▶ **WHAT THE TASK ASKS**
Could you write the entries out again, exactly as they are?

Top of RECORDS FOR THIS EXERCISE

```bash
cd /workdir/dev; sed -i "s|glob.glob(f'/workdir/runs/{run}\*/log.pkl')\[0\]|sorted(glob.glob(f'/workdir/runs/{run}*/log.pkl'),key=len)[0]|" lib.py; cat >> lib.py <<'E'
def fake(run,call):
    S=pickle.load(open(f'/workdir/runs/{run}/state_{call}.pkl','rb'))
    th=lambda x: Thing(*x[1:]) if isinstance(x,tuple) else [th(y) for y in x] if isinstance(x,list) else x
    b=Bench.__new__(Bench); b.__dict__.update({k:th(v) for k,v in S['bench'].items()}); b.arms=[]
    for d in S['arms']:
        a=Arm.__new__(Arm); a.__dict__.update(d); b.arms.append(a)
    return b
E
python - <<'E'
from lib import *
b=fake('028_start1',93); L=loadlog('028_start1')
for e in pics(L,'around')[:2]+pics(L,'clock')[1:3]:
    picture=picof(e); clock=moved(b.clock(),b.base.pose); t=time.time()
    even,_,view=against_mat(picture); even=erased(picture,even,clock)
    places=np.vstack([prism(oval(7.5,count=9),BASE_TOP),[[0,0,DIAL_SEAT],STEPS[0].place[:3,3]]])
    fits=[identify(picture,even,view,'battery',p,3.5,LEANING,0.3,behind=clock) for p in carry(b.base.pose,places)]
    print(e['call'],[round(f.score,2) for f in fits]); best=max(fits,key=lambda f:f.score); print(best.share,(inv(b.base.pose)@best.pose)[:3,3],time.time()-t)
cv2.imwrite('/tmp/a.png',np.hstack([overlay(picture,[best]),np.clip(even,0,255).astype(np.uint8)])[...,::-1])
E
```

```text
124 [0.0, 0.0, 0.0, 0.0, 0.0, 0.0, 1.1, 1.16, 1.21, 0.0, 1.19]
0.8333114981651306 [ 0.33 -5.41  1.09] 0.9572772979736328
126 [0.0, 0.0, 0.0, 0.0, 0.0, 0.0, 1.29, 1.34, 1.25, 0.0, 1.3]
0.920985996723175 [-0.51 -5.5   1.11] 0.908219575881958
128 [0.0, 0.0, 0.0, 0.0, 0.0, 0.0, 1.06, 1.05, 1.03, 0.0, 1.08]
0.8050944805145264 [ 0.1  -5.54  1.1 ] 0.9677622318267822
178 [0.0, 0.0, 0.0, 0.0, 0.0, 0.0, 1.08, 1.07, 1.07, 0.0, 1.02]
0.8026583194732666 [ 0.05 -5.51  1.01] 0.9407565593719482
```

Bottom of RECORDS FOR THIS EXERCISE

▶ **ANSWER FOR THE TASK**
```bash
cd /workdir/dev; sed -i "s|glob.glob(f'/workdir/runs/{run}\*/log.pkl')\[0\]|sorted(glob.glob(f'/workdir/runs/{run}*/log.pkl'),key=len)[0]|" lib.py; cat >> lib.py <<'E'
def fake(run,call):
    S=pickle.load(open(f'/workdir/runs/{run}/state_{call}.pkl','rb'))
    th=lambda x: Thing(*x[1:]) if isinstance(x,tuple) else [th(y) for y in x] if isinstance(x,list) else x
    b=Bench.__new__(Bench); b.__dict__.update({k:th(v) for k,v in S['bench'].items()}); b.arms=[]
    for d in S['arms']:
        a=Arm.__new__(Arm); a.__dict__.update(d); b.arms.append(a)
    return b
E
python - <<'E'
from lib import *
b=fake('028_start1',93); L=loadlog('028_start1')
for e in pics(L,'around')[:2]+pics(L,'clock')[1:3]:
    picture=picof(e); clock=moved(b.clock(),b.base.pose); t=time.time()
    even,_,view=against_mat(picture); even=erased(picture,even,clock)
    places=np.vstack([prism(oval(7.5,count=9),BASE_TOP),[[0,0,DIAL_SEAT],STEPS[0].place[:3,3]]])
    fits=[identify(picture,even,view,'battery',p,3.5,LEANING,0.3,behind=clock) for p in carry(b.base.pose,places)]
    print(e['call'],[round(f.score,2) for f in fits]); best=max(fits,key=lambda f:f.score); print(best.share,(inv(b.base.pose)@best.pose)[:3,3],time.time()-t)
cv2.imwrite('/tmp/a.png',np.hstack([overlay(picture,[best]),np.clip(even,0,255).astype(np.uint8)])[...,::-1])
E
```

```text
124 [0.0, 0.0, 0.0, 0.0, 0.0, 0.0, 1.1, 1.16, 1.21, 0.0, 1.19]
0.8333114981651306 [ 0.33 -5.41  1.09] 0.9572772979736328
126 [0.0, 0.0, 0.0, 0.0, 0.0, 0.0, 1.29, 1.34, 1.25, 0.0, 1.3]
0.920985996723175 [-0.51 -5.5   1.11] 0.908219575881958
128 [0.0, 0.0, 0.0, 0.0, 0.0, 0.0, 1.06, 1.05, 1.03, 0.0, 1.08]
0.8050944805145264 [ 0.1  -5.54  1.1 ] 0.9677622318267822
178 [0.0, 0.0, 0.0, 0.0, 0.0, 0.0, 1.08, 1.07, 1.07, 0.0, 1.02]
0.8026583194732666 [ 0.05 -5.51  1.01] 0.9407565593719482
```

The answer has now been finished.